País precisa conter imediatamente o processo de desmatamento da Amazônia e evitar a chegada ao “ponto de não retorno”, quando será impossível deter a destruição da floresta
O desmatamento na Amazônia continua aumentando. Segundo os dados oficiais do INPE, entre 2018 e 2020, portanto durante o governo Bolsonaro, a taxa de desmatamento na Amazônia cresceu 47 %.
Os motivos para isso são muitos. Mas certamente a política simpática aos setores responsáveis pelo desmatamento (grileiros, alguns madeireiros e pecuaristas, garimpeiros ilegais) e o cerceamento à atuação do IBAMA e demais órgãos encarregados da repressão ao desmatamento contribuíram de forma decisiva para esse resultado.
Essa postura é suicida no longo prazo, mas faz sentido numa perspectiva míope de curto prazo. Não há dúvida de que é popular para grande parte da opinião pública local e nacional. De fato, num primeiro momento, há relevante aumento da renda na região da fronteira do desmatamento. A retirada da madeira, a instalação ou ampliação de serrarias, a compra de maquinário, a implantação de pastos no lugar da floresta, a comercialização da carne bovina, a recepção dos novos habitantes, tudo isso gera renda e emprego. Muito mal distribuídos, mas com impacto positivo no início.
Esse avanço é incentivado por se dar majoritariamente sobre terras públicas (e crescentemente sobre Áreas Protegidas) – e, portanto, com custo de aquisição nulo. Porém, logo depois, a receita madeireira se extingue ou decresce muito, a agricultura é prejudicada pela má qualidade do solo na Amazônia, e resta a pecuária de baixíssima produtividade. Ou seja, a prosperidade chega e vai embora. Aí o que se faz é repetir o processo mais adiante.
Essa dinâmica vai empurrando a fronteira, avançando pela floresta. Só que esse recurso, a floresta, não é infinito. Já desmatamos cerca de 20% da Amazônia. Se nada for feito, um dia, nem tão remoto, ela acaba e teremos matado a proverbial galinha dos ovos de ouro. Na verdade, isso não ocorrerá. Muito antes disso, a própria destruição parcial da floresta a levará ao colapso, ao se interromperem os processos e fluxos naturais de regeneração.

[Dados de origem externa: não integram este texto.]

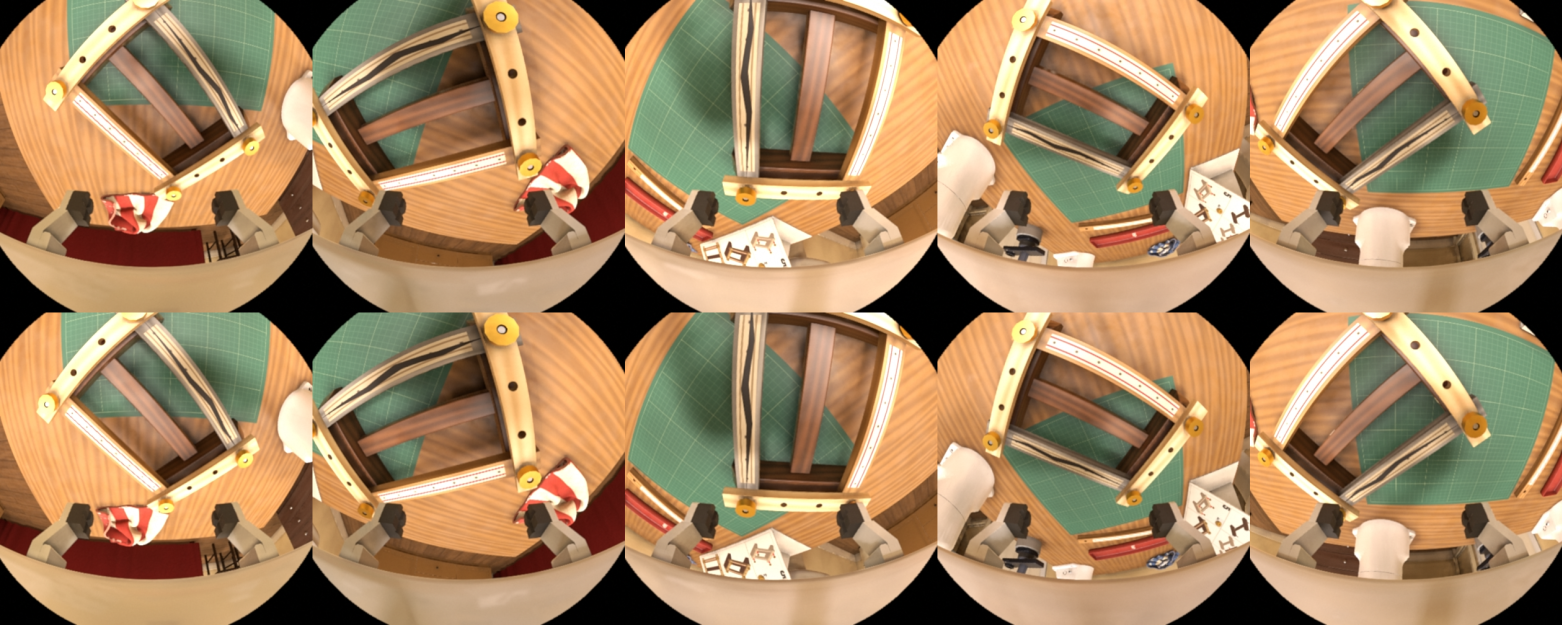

Há evidência científica indicando que esse “ponto de não retorno” já está muito próximo. Ou seja, se não houver a contenção imediata do processo de desmatamento da Amazônia, ela em pouco tempo deixará de existir.
E qual o problema? É até bom, pois facilita o desenvolvimento agrícola e a exploração mineral na região (olha o nióbio!). Esse argumento, tão típico dos dias atuais, exige resposta. Se a floresta amazônica acabar, se extinguirá toda a riqueza potencial advinda da atividade madeireira sustentável e da extraordinária biodiversidade ali encontrada. Ninguém sabe tudo que pode ainda ser descoberto e aproveitado. Trata-se de uma riqueza literalmente incalculável. Provavelmente inúmeras vezes maior que o potencial agropecuário e mineral.
Mas o prejuízo não se limita a isso. A eventual extinção da floresta amazônica – o que é possível que ocorra em breve – prejudicaria decisivamente o agronegócio, bem como toda a população do Centro-Oeste e Sudeste. O regime de chuvas seria fortemente afetado com a interrupção da chegada da umidade oriunda da Amazônia, que tem volume equivalente ao Rio Amazonas, no fenômeno conhecido como Rios Voadores.
Ou seja, o processo de desmatamento da Amazônia é popular na região e em boa parte do país (embora haja também ampla parcela da população que a ele se opõe), até porque traz alguma prosperidade no curto prazo. Entretanto, no médio e longo prazo, é um baita tiro no pé. A miopia curtoprazista pode ser extremamente prejudicial para a região, para o Brasil e para o planeta.
Não é novidade para o Brasil. No início de século passado, a prosperidade advinda da exploração da borracha foi assombrosa e, aos olhos da sociedade local – e nacional – da época, infinita e perpétua. Até as plantações asiáticas aniquilarem essa riqueza. O Brasil hoje é importador líquido de látex.
Essa mesma miopia faz com que setores do governo se deem ao luxo de destratar gratuitamente nosso maior parceiro comercial, a China. O raciocínio é que “a China não pode ficar sem nossa soja”. Isso é verdade hoje. Mas os chineses (que certamente não podem ser acusados de não ter uma visão de longo prazo) não devem ser subestimados. Em janeiro deste ano, o Ministro da agricultura chinês declarou que “As tigelas chinesas devem ser enchidas com grãos chineses, e os grãos chineses devem ser cultivados a partir de sementes chinesas.” Isso ainda está longe de acontecer, mas a estratégia já está definida. É questão de tempo (olha o longo prazo aí).